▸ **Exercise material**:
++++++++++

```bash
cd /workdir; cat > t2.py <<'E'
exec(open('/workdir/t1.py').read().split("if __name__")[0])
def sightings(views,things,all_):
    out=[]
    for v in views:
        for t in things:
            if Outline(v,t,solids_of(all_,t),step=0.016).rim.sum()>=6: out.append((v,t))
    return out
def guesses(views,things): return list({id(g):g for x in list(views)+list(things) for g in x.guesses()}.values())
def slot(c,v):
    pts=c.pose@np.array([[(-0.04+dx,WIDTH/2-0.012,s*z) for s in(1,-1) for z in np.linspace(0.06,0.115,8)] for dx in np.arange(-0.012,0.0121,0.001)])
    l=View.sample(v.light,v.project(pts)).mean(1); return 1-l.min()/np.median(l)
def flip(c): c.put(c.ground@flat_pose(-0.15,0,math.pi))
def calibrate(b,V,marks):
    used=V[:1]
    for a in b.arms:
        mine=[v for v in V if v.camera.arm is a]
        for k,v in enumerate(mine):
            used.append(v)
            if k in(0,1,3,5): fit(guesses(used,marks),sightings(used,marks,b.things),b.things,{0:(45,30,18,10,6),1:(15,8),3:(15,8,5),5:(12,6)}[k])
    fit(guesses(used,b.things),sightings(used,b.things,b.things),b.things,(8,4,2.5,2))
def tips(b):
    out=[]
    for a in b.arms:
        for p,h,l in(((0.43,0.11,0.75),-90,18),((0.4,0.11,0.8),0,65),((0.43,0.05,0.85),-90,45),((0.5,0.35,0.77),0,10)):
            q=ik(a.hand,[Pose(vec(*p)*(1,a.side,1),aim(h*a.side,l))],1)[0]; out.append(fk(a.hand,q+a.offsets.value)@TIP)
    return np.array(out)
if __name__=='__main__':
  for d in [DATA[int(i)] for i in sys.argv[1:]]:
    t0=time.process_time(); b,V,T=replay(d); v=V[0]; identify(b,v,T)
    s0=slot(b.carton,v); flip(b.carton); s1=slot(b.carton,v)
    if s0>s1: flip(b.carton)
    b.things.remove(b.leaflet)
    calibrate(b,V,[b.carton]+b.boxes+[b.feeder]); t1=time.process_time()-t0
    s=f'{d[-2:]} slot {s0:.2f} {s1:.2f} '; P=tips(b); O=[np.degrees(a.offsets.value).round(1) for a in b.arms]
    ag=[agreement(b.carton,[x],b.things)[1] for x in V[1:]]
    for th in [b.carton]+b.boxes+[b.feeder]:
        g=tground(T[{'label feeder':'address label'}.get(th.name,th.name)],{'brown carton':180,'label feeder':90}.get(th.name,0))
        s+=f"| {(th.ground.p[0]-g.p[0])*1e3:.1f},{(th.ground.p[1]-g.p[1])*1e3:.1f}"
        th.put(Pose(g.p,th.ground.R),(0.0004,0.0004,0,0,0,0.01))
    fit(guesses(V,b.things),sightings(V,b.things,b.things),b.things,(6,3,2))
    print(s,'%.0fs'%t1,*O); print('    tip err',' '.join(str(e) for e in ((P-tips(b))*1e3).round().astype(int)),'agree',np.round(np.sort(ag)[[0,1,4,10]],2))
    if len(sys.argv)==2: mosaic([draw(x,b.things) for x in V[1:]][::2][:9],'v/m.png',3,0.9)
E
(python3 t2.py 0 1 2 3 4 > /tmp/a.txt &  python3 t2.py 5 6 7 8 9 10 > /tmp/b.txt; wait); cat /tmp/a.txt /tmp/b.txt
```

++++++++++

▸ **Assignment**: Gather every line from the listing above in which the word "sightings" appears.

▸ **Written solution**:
def sightings(views,things,all_):
            if k in(0,1,3,5): fit(guesses(used,marks),sightings(used,marks,b.things),b.things,{0:(45,30,18,10,6),1:(15,8),3:(15,8,5),5:(12,6)}[k])
    fit(guesses(used,b.things),sightings(used,b.things,b.things),b.things,(8,4,2.5,2))
    fit(guesses(V,b.things),sightings(V,b.things,b.things),b.things,(6,3,2))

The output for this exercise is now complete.